I think the more information, the better, and I think getting the Democratic message out to everybody’s probably a good idea. So they have very good — they’re obviously very good — reasons for why they made that decision. They don’t want to reward bad behavior, as my mother used to say when she was preventing me from the things I wanted. But my inclination would be, yeah, let every network have a shot at taking one of these Democratic debates, and make sure that the people who watch that news channel [can watch, so we] get to reach as many people as possible.

So you would go on Fox News if they called you right now, then.
I go on Fox — I don’t know, well, I don’t do anything weekly — biweekly, or let’s say monthly. I try to go to all the news feeds, because I think our problem is not getting too much information to the people. There’s a lot of people that really care about politics right now, and that’s a good sign. But they’re still a small fraction of the population. My wife told me that 2 percent or 4 percent of American people actually donate to a political campaign. It’s teeny, it’s so small.
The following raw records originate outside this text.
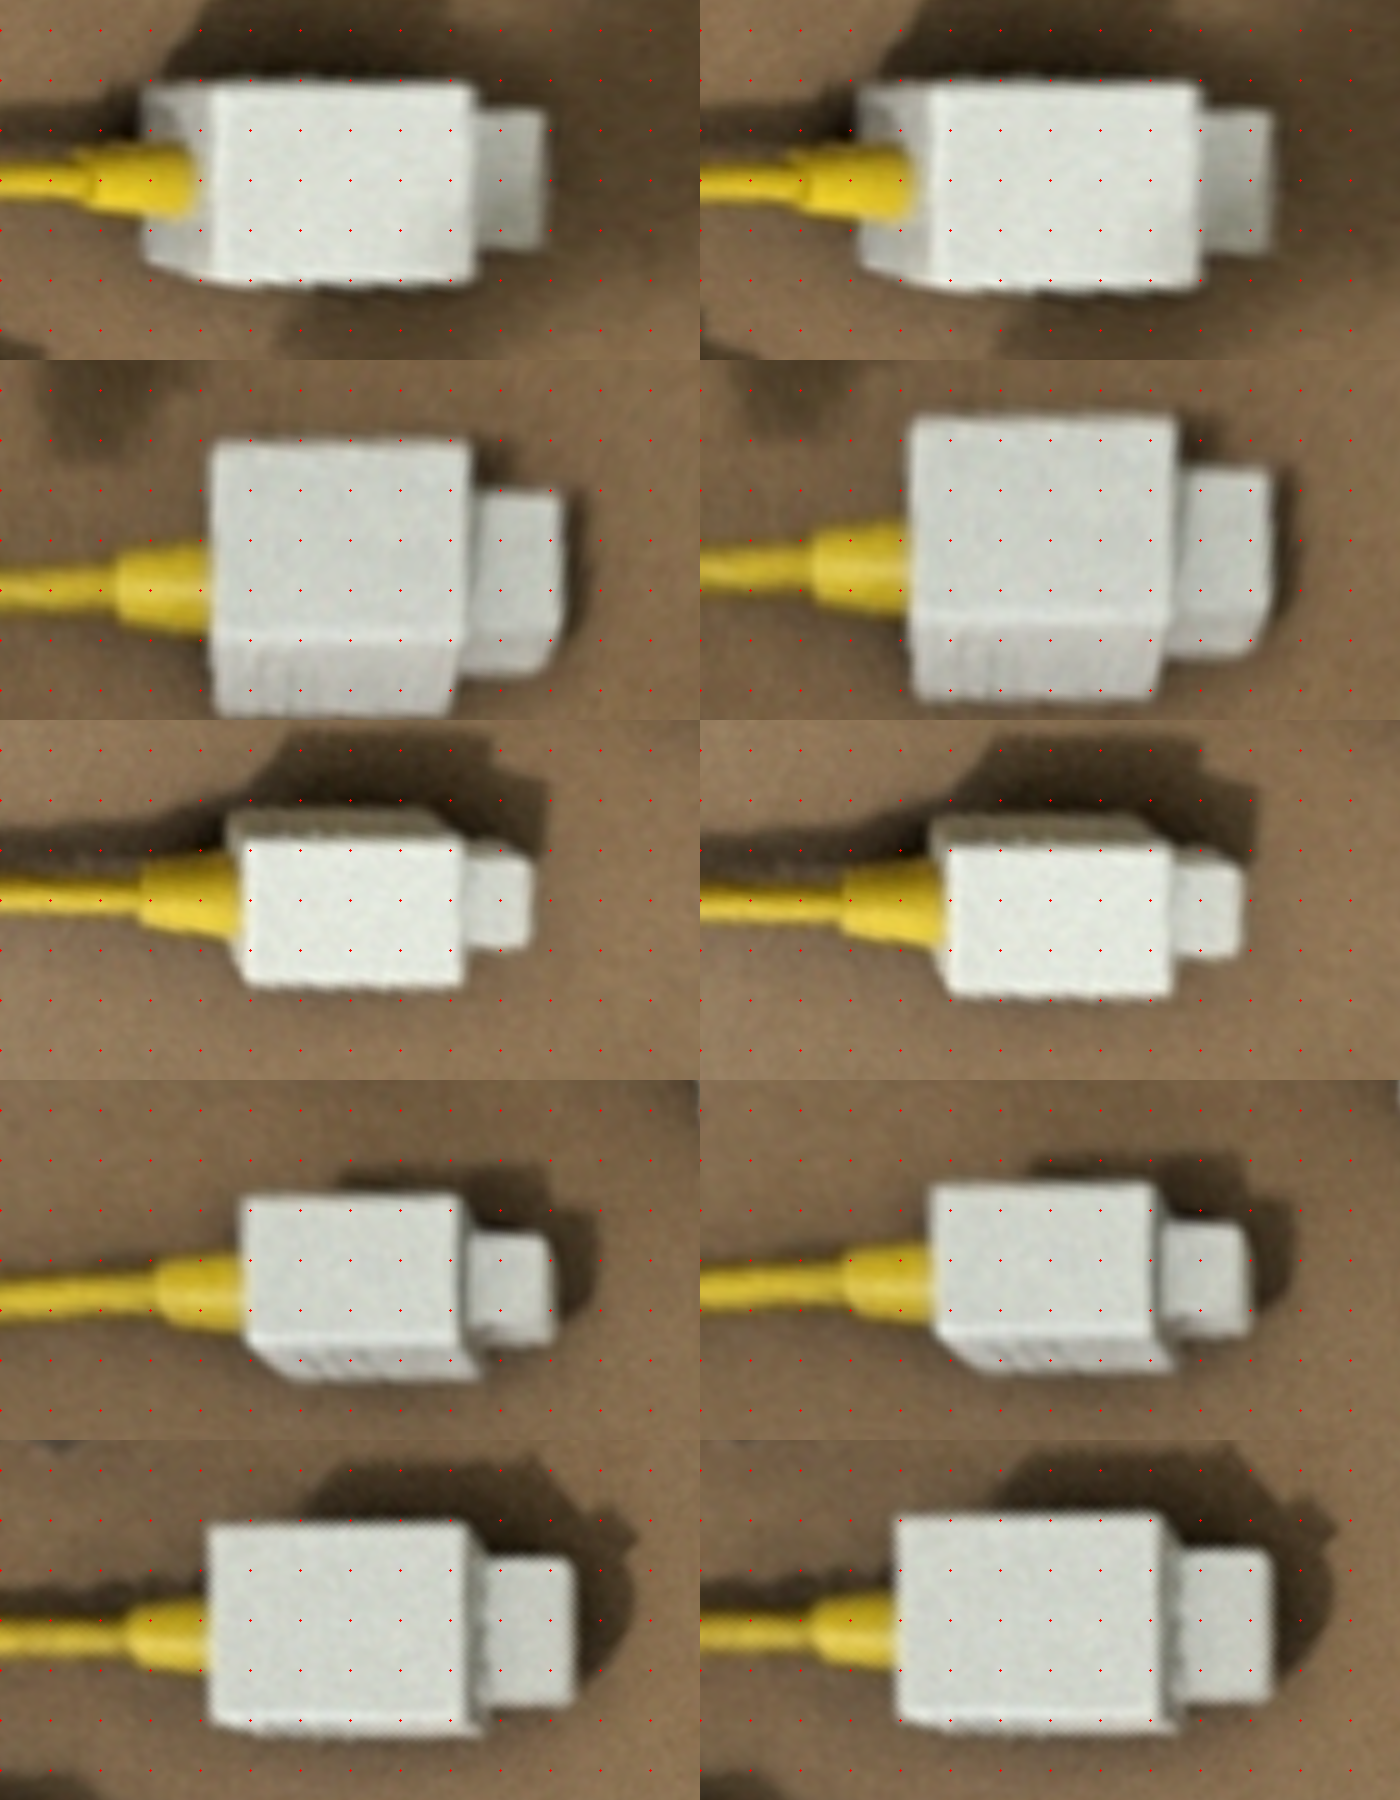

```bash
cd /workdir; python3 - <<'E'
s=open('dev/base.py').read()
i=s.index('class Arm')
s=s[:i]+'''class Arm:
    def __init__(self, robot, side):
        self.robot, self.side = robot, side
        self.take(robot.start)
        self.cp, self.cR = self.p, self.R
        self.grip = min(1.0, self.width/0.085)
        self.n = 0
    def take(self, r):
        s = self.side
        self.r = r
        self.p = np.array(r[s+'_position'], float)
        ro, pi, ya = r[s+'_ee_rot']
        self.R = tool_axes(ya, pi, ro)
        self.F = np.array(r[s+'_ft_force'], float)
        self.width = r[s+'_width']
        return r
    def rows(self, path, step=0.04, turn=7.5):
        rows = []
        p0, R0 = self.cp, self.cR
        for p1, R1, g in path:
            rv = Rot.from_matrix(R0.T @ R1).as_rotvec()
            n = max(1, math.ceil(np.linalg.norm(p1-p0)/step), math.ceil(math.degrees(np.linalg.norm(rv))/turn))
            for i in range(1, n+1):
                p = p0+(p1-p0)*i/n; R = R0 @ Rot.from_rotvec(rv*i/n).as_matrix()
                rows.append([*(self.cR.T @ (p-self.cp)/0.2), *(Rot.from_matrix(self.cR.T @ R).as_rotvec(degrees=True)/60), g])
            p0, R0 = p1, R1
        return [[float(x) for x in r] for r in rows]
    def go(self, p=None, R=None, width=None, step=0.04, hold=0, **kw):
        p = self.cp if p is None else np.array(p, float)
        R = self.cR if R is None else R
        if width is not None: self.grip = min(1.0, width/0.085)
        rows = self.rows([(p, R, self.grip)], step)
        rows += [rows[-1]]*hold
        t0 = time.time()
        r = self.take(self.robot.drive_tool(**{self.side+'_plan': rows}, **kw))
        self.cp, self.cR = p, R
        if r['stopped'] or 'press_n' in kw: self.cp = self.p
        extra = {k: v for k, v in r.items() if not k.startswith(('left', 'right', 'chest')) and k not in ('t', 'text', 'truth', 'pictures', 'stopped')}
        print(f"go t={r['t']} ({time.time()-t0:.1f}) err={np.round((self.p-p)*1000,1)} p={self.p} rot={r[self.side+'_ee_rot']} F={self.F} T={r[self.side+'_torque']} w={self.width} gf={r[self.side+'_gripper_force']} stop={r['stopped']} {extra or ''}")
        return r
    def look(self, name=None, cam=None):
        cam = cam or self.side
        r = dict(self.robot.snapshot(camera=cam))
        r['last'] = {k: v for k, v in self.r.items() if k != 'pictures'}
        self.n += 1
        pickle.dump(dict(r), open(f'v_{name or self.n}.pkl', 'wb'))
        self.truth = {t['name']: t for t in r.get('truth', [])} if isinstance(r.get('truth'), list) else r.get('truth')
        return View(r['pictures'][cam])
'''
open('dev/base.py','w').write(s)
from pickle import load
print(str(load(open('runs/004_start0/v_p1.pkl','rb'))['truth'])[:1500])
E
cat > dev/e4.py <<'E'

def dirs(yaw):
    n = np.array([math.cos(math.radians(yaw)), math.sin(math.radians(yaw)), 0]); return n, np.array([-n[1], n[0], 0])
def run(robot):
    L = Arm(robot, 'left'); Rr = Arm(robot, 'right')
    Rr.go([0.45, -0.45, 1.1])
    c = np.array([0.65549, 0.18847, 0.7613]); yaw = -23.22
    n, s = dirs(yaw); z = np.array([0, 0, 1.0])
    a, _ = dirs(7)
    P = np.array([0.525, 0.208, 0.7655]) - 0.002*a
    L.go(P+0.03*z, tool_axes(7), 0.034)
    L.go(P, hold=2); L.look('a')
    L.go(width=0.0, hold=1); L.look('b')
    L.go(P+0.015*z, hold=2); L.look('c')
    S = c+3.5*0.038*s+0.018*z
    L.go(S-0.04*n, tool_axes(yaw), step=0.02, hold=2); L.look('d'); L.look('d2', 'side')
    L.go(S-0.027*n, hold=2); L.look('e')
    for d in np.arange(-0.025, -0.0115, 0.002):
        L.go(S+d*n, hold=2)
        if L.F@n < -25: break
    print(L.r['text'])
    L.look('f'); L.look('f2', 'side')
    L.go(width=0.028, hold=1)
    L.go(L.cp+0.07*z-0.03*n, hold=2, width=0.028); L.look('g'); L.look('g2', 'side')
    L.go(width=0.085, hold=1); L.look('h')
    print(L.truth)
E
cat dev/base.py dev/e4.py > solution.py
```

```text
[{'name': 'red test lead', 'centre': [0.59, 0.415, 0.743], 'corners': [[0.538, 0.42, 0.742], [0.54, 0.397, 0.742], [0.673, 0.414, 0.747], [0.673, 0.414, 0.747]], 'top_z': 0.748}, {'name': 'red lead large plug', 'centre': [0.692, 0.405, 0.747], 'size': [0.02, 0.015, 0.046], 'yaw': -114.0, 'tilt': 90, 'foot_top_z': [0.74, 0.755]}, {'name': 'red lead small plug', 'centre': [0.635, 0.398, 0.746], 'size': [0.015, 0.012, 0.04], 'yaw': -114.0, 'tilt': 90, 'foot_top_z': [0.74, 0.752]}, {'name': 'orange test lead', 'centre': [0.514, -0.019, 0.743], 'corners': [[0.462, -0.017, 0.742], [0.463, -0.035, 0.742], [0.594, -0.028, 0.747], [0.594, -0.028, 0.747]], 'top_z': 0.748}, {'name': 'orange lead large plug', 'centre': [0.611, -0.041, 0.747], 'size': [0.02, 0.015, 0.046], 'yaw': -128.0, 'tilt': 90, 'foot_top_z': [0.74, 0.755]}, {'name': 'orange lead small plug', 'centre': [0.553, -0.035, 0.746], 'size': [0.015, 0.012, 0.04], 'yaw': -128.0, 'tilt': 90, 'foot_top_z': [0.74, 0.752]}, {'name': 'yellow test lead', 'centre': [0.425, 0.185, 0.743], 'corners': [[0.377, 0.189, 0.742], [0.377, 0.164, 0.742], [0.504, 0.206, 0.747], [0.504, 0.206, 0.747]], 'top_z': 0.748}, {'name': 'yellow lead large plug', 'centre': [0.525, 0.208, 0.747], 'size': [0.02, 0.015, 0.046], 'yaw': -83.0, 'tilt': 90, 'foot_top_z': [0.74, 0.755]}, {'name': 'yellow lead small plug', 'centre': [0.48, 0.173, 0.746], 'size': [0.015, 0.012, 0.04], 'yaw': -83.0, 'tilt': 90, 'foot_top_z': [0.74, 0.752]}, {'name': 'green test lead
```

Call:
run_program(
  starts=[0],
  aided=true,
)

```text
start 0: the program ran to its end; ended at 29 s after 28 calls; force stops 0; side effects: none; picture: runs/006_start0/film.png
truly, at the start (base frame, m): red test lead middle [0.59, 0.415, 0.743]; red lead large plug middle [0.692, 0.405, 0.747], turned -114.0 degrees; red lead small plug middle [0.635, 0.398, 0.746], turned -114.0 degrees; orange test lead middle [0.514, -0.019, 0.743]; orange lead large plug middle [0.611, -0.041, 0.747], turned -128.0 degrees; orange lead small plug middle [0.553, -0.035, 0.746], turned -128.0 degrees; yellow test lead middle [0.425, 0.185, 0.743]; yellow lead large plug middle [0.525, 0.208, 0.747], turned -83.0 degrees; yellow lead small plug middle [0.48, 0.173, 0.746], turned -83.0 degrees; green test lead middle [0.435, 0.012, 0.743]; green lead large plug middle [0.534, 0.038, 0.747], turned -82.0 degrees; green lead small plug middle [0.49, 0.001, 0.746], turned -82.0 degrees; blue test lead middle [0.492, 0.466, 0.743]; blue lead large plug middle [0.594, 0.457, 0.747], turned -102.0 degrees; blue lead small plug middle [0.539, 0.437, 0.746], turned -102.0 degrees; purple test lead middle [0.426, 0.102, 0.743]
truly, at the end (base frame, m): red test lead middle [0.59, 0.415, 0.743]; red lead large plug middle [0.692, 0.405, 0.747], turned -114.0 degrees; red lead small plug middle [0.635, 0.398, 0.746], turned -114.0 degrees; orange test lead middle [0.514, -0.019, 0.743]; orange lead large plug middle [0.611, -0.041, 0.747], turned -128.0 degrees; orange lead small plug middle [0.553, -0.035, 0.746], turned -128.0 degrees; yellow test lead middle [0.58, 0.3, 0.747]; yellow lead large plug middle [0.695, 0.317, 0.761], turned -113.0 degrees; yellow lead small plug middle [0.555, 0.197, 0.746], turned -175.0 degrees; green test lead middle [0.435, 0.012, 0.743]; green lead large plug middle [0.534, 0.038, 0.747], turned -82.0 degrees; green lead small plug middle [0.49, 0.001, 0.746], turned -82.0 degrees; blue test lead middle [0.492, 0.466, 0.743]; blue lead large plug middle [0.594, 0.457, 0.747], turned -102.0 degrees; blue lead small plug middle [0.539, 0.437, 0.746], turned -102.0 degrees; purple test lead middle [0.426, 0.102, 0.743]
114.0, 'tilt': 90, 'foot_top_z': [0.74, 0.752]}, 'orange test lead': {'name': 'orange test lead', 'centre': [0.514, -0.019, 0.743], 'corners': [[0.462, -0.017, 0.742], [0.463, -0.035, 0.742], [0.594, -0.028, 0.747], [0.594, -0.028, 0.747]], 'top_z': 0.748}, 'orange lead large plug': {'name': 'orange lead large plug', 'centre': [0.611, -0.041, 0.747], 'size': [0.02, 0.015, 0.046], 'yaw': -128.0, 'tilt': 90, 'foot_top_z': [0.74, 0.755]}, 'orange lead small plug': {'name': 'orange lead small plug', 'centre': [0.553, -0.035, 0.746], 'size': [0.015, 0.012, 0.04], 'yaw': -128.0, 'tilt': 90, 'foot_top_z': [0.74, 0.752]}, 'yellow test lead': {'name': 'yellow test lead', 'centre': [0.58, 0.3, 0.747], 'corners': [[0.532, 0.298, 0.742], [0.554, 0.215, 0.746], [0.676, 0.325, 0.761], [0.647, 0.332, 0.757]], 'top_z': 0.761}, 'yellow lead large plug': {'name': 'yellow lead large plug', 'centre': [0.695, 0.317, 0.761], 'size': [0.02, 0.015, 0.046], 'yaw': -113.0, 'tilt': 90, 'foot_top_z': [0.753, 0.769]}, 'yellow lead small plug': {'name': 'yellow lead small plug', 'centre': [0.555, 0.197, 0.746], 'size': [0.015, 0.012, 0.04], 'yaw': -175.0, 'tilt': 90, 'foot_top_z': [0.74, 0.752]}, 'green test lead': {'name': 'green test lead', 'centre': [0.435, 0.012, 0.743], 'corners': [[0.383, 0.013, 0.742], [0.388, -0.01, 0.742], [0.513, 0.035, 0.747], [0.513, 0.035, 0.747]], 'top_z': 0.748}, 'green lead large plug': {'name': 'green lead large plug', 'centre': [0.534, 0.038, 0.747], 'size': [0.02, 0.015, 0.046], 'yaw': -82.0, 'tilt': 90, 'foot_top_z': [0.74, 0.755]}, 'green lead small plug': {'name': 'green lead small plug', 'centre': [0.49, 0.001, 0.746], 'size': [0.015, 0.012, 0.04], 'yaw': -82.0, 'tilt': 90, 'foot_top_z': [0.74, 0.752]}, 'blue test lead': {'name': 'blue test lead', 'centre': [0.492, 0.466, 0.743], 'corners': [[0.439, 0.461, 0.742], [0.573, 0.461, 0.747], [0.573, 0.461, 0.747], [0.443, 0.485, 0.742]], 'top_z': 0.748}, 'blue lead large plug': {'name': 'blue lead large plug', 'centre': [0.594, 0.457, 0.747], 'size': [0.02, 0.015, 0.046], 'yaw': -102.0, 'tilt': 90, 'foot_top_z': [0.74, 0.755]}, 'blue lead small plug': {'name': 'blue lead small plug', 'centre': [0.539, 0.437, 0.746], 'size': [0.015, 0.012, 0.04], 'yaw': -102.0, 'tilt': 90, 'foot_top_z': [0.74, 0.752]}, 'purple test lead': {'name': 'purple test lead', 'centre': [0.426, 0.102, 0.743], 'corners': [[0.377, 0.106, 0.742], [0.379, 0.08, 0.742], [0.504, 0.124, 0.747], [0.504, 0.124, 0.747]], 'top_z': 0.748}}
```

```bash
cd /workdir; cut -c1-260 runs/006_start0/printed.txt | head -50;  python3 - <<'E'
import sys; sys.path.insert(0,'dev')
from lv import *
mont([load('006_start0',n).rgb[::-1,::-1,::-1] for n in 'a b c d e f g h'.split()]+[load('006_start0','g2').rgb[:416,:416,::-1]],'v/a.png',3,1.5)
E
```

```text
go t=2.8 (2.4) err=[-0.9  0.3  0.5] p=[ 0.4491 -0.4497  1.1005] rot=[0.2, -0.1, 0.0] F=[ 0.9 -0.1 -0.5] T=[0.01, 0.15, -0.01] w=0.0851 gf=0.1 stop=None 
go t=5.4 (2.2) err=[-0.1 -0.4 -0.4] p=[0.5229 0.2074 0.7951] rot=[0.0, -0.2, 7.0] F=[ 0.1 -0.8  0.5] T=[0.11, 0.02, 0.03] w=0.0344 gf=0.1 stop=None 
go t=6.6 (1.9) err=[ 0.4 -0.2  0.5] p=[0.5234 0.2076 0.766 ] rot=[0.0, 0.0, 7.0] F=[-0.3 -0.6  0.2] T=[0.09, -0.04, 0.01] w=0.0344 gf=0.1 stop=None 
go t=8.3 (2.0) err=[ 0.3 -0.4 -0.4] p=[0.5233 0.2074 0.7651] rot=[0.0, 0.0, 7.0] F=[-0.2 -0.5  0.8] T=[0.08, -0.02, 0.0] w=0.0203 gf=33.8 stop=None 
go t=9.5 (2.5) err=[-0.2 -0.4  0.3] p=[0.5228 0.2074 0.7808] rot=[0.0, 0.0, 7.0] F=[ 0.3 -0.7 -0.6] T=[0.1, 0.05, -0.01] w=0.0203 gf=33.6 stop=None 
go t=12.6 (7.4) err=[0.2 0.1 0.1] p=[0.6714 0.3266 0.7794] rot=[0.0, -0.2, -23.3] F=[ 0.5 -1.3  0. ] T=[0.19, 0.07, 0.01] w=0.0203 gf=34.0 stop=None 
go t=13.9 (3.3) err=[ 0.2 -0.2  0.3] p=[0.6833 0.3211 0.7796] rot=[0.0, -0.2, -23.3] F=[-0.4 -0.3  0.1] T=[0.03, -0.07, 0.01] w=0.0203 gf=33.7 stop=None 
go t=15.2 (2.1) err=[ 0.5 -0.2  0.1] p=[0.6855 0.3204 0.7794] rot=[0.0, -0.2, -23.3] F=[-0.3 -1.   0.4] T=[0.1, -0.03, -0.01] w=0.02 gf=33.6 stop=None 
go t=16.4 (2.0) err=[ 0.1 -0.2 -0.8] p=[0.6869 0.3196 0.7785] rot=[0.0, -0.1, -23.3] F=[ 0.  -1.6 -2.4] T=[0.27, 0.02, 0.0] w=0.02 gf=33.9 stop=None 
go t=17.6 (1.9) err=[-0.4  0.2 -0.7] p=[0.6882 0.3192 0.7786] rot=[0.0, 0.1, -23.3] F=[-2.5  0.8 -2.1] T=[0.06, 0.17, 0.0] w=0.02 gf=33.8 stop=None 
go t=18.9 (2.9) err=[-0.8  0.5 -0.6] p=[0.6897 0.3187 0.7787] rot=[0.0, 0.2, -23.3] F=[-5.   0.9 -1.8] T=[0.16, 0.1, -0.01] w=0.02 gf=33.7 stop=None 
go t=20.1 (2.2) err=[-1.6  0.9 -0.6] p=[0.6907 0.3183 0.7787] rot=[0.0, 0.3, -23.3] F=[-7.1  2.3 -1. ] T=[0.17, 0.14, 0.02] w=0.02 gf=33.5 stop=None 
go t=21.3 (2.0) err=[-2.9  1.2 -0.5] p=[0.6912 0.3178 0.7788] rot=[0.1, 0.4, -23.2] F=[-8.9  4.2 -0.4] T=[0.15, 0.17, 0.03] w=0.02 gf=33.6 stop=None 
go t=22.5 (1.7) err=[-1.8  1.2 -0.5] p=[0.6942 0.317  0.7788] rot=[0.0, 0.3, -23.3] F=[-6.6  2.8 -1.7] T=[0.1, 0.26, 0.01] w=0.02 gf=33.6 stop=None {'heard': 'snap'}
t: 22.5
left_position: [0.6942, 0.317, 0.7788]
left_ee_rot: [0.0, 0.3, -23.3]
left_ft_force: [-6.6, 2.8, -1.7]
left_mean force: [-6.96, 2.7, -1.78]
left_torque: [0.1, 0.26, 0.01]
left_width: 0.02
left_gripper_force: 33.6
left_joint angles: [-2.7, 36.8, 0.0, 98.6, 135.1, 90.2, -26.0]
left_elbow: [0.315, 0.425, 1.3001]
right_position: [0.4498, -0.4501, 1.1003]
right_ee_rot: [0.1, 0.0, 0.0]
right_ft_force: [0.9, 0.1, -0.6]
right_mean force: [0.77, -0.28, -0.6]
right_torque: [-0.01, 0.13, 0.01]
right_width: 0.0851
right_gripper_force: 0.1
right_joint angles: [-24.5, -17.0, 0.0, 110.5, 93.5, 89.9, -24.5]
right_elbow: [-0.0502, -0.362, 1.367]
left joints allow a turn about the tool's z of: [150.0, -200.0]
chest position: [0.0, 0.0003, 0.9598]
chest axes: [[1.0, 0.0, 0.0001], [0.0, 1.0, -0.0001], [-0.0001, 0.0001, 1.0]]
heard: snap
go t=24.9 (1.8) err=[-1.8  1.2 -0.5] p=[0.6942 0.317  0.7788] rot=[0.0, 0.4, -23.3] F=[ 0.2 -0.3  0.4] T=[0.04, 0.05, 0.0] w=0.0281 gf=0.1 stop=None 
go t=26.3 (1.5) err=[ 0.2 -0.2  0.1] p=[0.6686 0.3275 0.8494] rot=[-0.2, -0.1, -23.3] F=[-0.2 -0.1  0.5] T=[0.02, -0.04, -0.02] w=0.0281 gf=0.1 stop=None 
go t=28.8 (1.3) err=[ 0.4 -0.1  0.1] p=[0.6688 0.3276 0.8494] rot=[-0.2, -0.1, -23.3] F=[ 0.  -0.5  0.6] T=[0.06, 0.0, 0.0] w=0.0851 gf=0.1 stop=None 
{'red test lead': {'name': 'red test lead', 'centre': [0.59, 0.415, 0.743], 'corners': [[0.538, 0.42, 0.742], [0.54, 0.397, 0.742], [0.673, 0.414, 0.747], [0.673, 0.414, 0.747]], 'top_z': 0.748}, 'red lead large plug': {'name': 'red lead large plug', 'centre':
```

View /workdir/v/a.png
How annoying did you find the 2017 rumors that you would run on a joint ticket with John Kasich?
Well, it wasn’t annoying as much as it just wasn’t fact-based.

And that’s not annoying?
It’s a little annoying.

I’m not trying to put words into your mouth, or sentiments …
I understood where it was coming from, because I think there’s a hunger right now in America for some level of bipartisanship. They want us, especially in Washington, to find some common ground and make progress. I felt I had to find a Republican governor — because [governors] are the ones that implement healthcare — and Trump would come in, and he had a Republican majority in the House and the Senate. And I was determined to try and protect, you know, that expansion of Medicaid that we did in Colorado and in so many states, like Ohio. And it was actually one of the other Republican governors who said, ‘You need to talk to Kasich.’ And that was the key. Without him and myself together, arguing that we could improve the Affordable Care Act — that we should not dismantle it — without our efforts, John McCain absolutely would’ve gone ahead and signed the bill to take the ACA out of business.

And that bipartisanship is where those suggestions, and where those rumors, started. It was just because it was so successful for us to just work together on something. I mean, John Kasich and I disagree on a bunch of stuff. But on many of the basic, fundamental issues around health care, we are locked in. He’s Catholic, obviously he has issues around choice, but demonstrating that Republicans and Democrats can work together, I think, is more important now than it’s probably ever been.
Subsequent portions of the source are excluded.